Sí espero que cambie la importancia que tiene nuestra salud en el mediano y en el largo plazo. Conozco casos con secuelas que no se van y molestias que podrían haber aparecido más adelante y el virus las exhibió ahora, producto del descuido que mantuvimos durante años por una mala alimentación, una vida sedentaria y la falta de ejercicio.
Tendremos tiempo de enumerar las lecciones de este periodo extraño y doloroso; sin embargo, creo que estamos al inicio del final que tanto anticipábamos. Costará trabajo convencer de que ya no hay peligro, aunque no será malo que en lo que eso ocurre sigamos protegiéndonos.
Niñas, niños, adultos mayores y enfermos crónicos continúan siendo el objetivo de muchas infecciones, bacterias y virus, así que no olvidemos que llevan prioridad.
Mantengamos la confianza en las autoridades y en lo que hemos aprendido acerca de la higiene y el cuidado personal, nos hará falta en otros momentos en el futuro que, deseo, se tarden mucho en llegar.
Ha sido una etapa difícil, conozco pocos casos de personas inmunes, asintomáticas o que no hayan tenido una pérdida cercana. Sin imposiciones de ningún tipo y con mucho trabajo de convencimiento, sostuvimos las libertades y el derecho de decisión en todo el país.

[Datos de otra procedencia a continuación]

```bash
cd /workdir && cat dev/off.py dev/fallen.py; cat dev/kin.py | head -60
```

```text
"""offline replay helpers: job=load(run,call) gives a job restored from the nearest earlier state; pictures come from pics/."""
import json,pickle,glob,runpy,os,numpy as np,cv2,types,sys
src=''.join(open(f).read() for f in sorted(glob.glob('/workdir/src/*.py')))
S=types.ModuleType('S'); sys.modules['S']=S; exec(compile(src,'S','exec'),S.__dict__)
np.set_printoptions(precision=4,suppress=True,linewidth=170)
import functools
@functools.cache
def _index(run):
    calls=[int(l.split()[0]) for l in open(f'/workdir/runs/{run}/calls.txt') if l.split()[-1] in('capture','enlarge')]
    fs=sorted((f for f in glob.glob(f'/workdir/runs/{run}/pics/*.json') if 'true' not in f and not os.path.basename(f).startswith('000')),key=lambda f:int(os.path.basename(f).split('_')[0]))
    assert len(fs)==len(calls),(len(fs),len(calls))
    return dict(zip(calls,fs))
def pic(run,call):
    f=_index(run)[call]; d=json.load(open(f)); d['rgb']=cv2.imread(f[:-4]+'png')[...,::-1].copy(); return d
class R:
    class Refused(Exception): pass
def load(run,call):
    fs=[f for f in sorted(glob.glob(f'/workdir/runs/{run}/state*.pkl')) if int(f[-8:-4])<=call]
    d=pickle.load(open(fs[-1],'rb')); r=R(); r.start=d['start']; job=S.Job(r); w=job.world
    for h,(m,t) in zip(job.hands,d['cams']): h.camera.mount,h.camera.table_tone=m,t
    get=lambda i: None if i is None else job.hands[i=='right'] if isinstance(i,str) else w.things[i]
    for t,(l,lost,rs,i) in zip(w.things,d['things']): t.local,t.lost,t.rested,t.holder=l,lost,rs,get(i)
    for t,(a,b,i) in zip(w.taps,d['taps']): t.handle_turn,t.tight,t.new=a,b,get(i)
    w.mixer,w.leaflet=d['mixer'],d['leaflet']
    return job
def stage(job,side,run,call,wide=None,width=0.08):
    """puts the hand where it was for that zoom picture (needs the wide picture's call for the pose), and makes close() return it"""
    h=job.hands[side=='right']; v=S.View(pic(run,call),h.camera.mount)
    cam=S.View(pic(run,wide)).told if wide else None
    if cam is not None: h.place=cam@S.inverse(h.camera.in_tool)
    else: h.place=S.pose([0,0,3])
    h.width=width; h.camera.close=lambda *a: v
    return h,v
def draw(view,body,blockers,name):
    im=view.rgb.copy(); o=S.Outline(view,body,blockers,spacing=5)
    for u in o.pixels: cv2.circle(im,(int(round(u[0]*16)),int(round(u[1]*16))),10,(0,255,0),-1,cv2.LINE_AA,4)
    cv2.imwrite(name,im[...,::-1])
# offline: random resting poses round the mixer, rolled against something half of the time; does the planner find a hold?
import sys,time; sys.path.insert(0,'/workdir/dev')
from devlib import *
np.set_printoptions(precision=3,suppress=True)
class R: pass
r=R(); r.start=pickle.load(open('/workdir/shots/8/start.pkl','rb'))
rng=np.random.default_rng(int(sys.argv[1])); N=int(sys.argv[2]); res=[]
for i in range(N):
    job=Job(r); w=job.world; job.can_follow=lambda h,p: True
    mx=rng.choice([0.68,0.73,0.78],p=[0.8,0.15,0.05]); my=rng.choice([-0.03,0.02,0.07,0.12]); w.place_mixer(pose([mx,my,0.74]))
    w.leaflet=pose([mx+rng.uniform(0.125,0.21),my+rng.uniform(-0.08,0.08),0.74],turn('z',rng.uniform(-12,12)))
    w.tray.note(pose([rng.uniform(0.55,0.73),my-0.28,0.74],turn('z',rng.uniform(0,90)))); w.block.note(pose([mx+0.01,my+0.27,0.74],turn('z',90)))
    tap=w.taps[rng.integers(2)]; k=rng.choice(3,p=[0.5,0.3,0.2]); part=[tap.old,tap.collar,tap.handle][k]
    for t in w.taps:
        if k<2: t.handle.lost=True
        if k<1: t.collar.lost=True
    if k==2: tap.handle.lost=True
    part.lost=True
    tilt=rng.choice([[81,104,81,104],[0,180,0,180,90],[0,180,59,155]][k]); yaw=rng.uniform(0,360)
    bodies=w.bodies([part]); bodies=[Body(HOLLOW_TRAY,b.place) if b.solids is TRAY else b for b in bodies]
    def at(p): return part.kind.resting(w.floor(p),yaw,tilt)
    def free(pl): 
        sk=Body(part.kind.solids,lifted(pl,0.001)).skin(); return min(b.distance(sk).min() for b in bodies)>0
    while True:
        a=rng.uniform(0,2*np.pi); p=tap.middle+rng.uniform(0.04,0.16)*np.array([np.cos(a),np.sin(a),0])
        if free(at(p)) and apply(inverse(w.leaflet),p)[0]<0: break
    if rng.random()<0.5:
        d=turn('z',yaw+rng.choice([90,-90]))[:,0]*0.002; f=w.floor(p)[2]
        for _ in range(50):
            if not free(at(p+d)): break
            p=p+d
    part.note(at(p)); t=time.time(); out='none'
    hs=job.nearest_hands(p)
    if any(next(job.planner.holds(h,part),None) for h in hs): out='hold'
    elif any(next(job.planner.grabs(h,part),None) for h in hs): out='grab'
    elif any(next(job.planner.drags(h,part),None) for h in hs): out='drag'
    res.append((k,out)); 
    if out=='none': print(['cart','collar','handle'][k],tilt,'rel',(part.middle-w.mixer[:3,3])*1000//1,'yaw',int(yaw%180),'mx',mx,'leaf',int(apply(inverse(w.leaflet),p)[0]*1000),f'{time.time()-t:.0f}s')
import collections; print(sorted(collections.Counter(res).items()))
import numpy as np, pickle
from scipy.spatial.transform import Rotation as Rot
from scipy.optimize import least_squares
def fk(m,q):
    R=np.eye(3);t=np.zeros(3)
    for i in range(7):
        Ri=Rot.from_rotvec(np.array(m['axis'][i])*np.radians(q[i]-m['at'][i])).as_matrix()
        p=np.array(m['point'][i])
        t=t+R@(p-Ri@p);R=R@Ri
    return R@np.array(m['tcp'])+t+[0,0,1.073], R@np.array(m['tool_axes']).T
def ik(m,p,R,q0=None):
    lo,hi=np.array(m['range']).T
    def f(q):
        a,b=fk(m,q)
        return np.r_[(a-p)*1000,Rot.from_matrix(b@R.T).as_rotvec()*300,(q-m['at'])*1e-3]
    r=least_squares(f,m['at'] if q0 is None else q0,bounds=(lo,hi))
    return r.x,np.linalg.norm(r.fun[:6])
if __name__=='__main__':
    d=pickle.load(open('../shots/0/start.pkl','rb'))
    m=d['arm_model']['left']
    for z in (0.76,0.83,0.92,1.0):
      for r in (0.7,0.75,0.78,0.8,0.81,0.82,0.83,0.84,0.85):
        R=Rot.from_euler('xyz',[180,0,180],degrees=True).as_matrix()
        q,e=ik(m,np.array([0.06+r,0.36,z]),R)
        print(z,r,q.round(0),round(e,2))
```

Eso no es menor, habla mucho sobre la sociedad que somos y la que hemos construido en este lapso, lleno de desinformación, amarillismo, noticias falsas y remedios milagrosos que eran un peligro real.
Ahora podremos guardar los cubrebocas, pero en un sitio a la mano, porque tal vez lo necesitemos más adelante. Si no quisiéramos repetir la experiencia, recordemos lo que dijo alguna vez Albert Einstein: la mejor definición de locura es hacer lo mismo, esperando resultados diferentes.
Hagamos todo lo necesario para sanarnos, mantenernos así, y ayudar a que sane nuestro entorno, porque la naturaleza encuentra siempre un camino y, a veces, los humanos no estamos incluidos en él.